The Austrian minister of science, Dr. Johannes Hahn, announced on Feb. 28th 2008, that a number of innovative research infrastructure projects in Austria were selected for funding.
A research team (E. Bertagnolli, J. Burgdörfer, S. Bühler-Paschen, G. Rupprechter, J. Schmiedmayer, W. Schrenk, G. Strasser, U. Schubert, K. Unterrainer, M. Vellekoop, H. Weber) at the TU Wien was able to convince both the scientific referees and the jury to fund their project "Designed Matter and Quantum Technologies (DMQT)"
The common theme: "Designed Matter and Quantum Technologies (DMQT)", combines the efforts of three faculties: Technical Chemistry, Physics, and Electrical Engineering & Information Technology of the TU-Wien. The bridge connecting all three are modern designer materials ranging from molecules to semiconductor, metal, and oxide nano structures, from quantum devices to degenerate quantum matter, with the goal to build a broad and solid technological basis for quantum science.
Besides strengthening the technological infrastructure at the Center for Micro- and Nano Structures (ZMNS) at the TU Wien, DMQT includes a chair on ‘Applied Quantum Science’ which will occupy a central position in bringing quantum science together with novel materials, which have the promise to be the habitat for quantum phenomena to live and survive long enough to be applicable in a quantum technology.
Designed Matter and Quantum Technologies combines material science with fundamental quantum research. The application is located in the Schwerpunkte “Quantenphysikalische und Optische Technologien“ and „Materials Science/industrielle Technologien” of the TU-Wien. The team consisted of E. Bertagnolli, J. Burgdörfer, S. Bühler-Paschen, G. Rupprechter, J. Schmiedmayer, W. Schrenk, G. Strasser, U. Schubert, K. Unterrainer, M. Vellekoop, H. Weber form the faculties: Technical Chemistry, Physics, and Electrical Engineering & Information Technology. The connection of modern materials and quantum physics is one of the strength’s of research at the TU-Wien. A key advantage of the TU-Wien thereby is the infrastructure which allows transferring the results from basic fundamental science to applicable (quantum) technologies. The interfaculty cooperation center Functional Matter (FunMat) was installed to further support this because a strong link between fundamental research and modern materials engineering on the atomic scale will be an important and unique asset for the TU-Wien. This connection between modern material science and quantum technologies is an important internationally recognized landmark in the scientific profile of the TU-Wien and will be strengthened considerably by this proposal. The international competitiveness of the group is demonstrated by the participation in a large number of European projects.
The infrastructure part (molecular beam epitaxy, atomic layer vapour deposition, ICP PECVD, magnetic layer deposition, UHV preparation of multicomponent layers) will strengthen the existing technological basis at the TU-Wien, allowing it to stay competitive in advanced materials synthesis for nanoelectronics, photonics, spintronics, sensing, and nanocatalysis.

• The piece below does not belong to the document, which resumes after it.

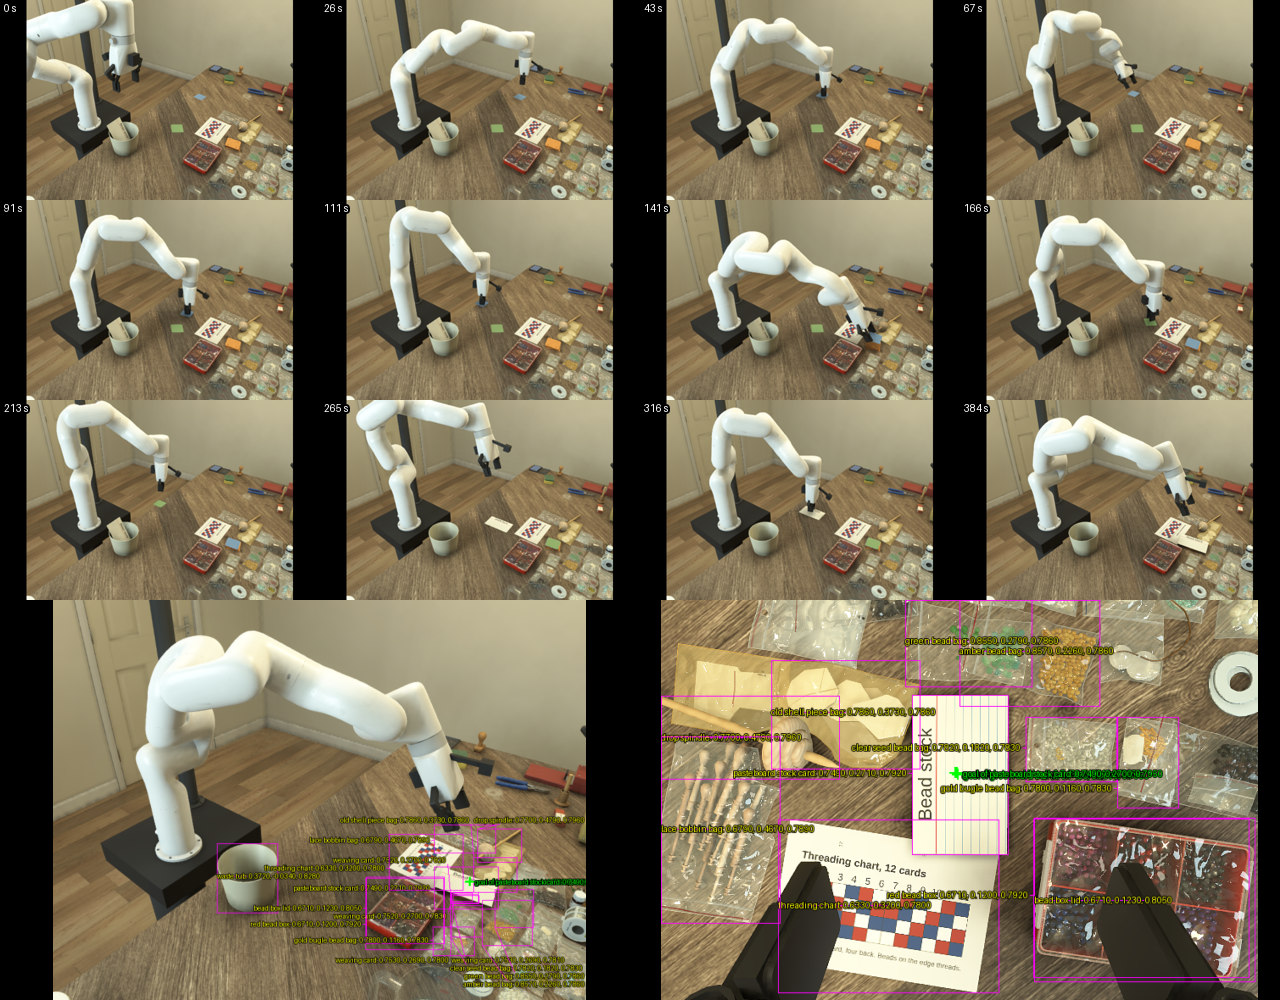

It will allow designing and building materials with novel electronic, magnetic, optical, and catalytic properties. The requested chair in Applied Quantum Physics will occupy a central position in developing basic (quantum) science – Bringing quantum science together with novel materials, which have the promise to be the habitat for quantum phenomea to live and survive long enough to be applicable in a quantum technology. The connection is therefore both ways. The new designed materials will allow implementing novel concepts in quantum technologies, and the fundamental research will stimulate novel directions for creating such materials, both ways pushing the boundaries of present knowledge and technology. The new infrastructure together with the expertise of the colleagues will make the TU-Wien an outstanding if not a unique scientific working environment. Furthermore will the new infrastructure help to attract excellent female applicants for professorship and senior researcher positions.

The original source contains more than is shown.